Can investors make money in social services?
By Michael A. Fletcher
Six states are moving to develop so-called social impact bonds, marking a broad expansion of an experiment that taps private investors to fund capital-hungry social programs.
Connecticut, Illinois, New York, Ohio, South Carolina and Colorado won a competition initiated by Harvard University and the Rockefeller Foundation, which will provide them technical assistance with developing bond programs.
In the coming months, the states plan to write contracts for social service programs that taxpayers would pay for only if they prove to be successful. The initial outlays for the programs would be financed by private investors, who would reap a profit years later if the programs work as promised.

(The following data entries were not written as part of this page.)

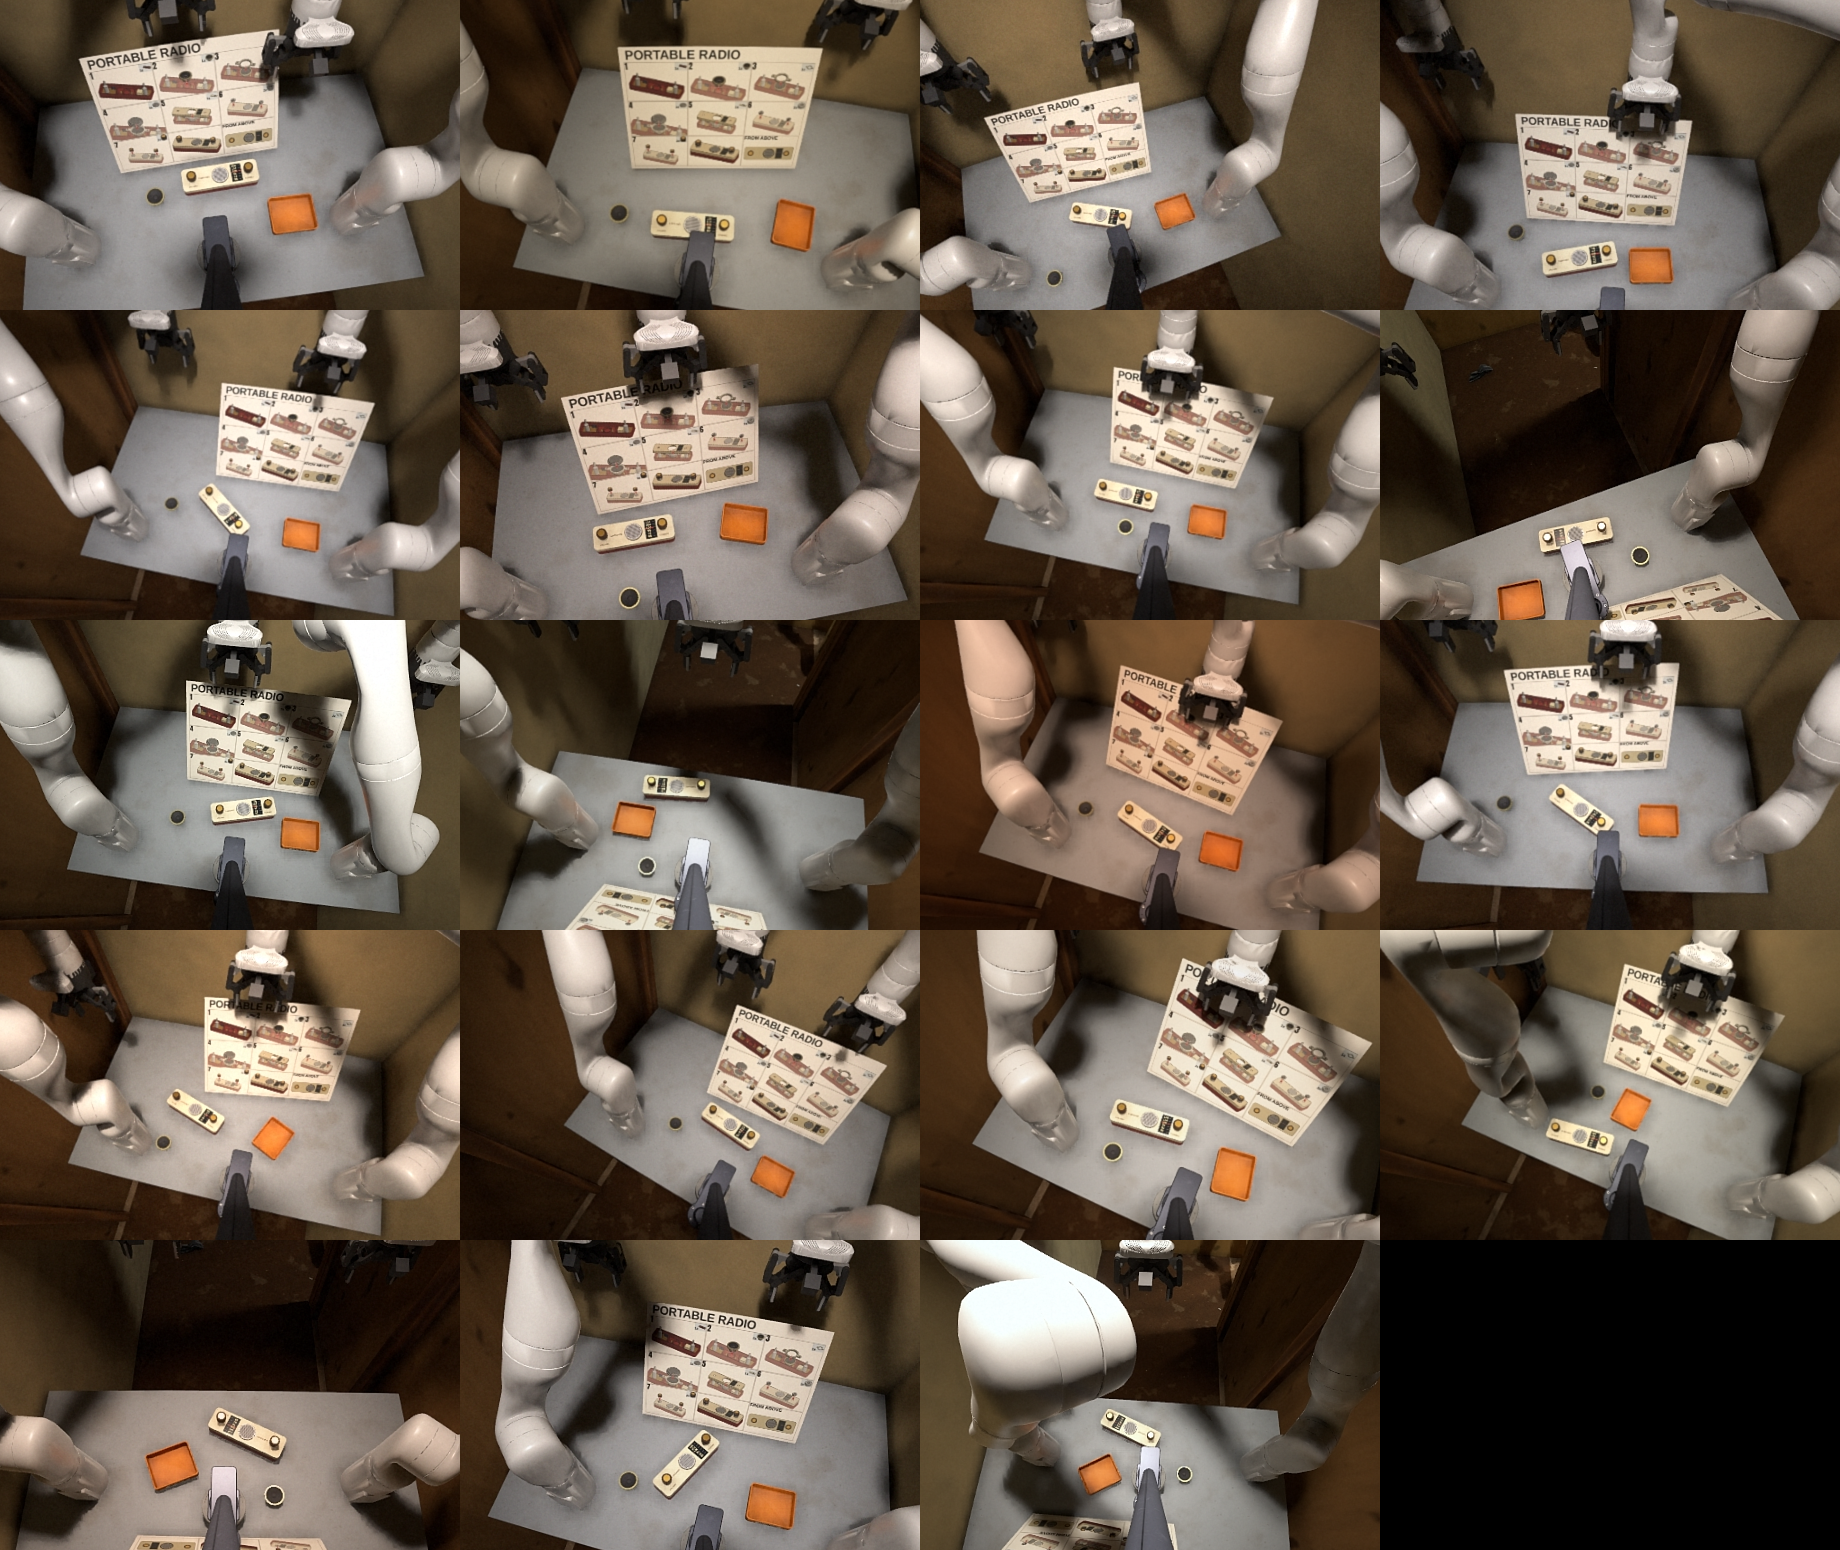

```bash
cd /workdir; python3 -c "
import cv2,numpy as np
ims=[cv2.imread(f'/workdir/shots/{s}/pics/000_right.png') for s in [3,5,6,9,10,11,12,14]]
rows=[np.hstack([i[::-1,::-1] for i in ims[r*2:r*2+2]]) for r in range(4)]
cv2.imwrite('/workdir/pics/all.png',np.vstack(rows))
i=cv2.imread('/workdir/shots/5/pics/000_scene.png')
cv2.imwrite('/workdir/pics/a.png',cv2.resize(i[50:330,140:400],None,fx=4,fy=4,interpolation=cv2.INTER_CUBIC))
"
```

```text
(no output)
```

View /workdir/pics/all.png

Proponents of the bonds, which are also called pay-for-success contracts, say they have the potential to unlock vast pools of private financing to provide stable, long-range funding for social programs that governments often are hard-pressed to finance, particularly with the fiscal constraints they face in the wake of the recession.
“The basic problem that all government leaders face in the current fiscal situation is they don’t have money to pay for what they are already doing, so how do they invest in new things that might be effective solutions for difficult problems?” said Jeffrey Liebman, who directs the Social Impact Bond Technical Assistance Lab at Harvard University.
The concept of social impact bonds was virtually unknown until a couple of years ago. Now it is capturing the attention of government leaders eager to find ways to fund programs that they believe could reduce future expenses.
The deals typically require investors to put money into programs operated by nonprofit groups with government contracts. The private investments would allow the programs to expand in ways that they would not be able to otherwise.
An independent evaluator would determine whether the programs have succeeded in achieving government savings and meeting the programs’ goals. If the programs are effective, they would create savings for taxpayers, and investors would benefit by reaping part of those savings. If the program fails, investors lose their money.
Among the most popular targets are programs aimed at reducing chronic homelessness and prison recidivism and boosting early childhood education and child health.
“Social impact bonds have traveled from concept to execution faster than any other social innovation in recent history,” said Kippy Joseph, associate director for innovation at the Rockefeller Foundation, which helps support the SIB lab at Harvard.
Over the past year, both Massachusetts and New York City have launched pay-for-success projects. President Obama has also proposed federal funding for the idea.
The competition for technical assistance attracted 28 applications – a number that surprised officials at Rockefeller and Harvard.
The six winners are developing programs that range from early childhood education to efforts aimed at helping senior citizens remain in their homes longer.
“I love this pay-for-success model,” said South Carolina Gov. Nikki Haley (R), whose state is planning a nurse-family partnership program aimed at reducing the state’s infant mortality rate, which at 7.4 per 1,000 births is among the highest in the nation. “We have tried to make different moves to try to fix that number. This will allow us to go farther.”
Colorado plans to target homelessness in a way that Gov. John Hickenlooper (D) said would be fiscally impossible through the normal government funding channels.
“The hardest money for us to raise is when we have a new idea and it has been in a couple of places but is not widespread,” he said. “There is an inclination in mayors’ and governors’ offices to avoid risk. But investment funds that have a strong social component will inherently take more risk.”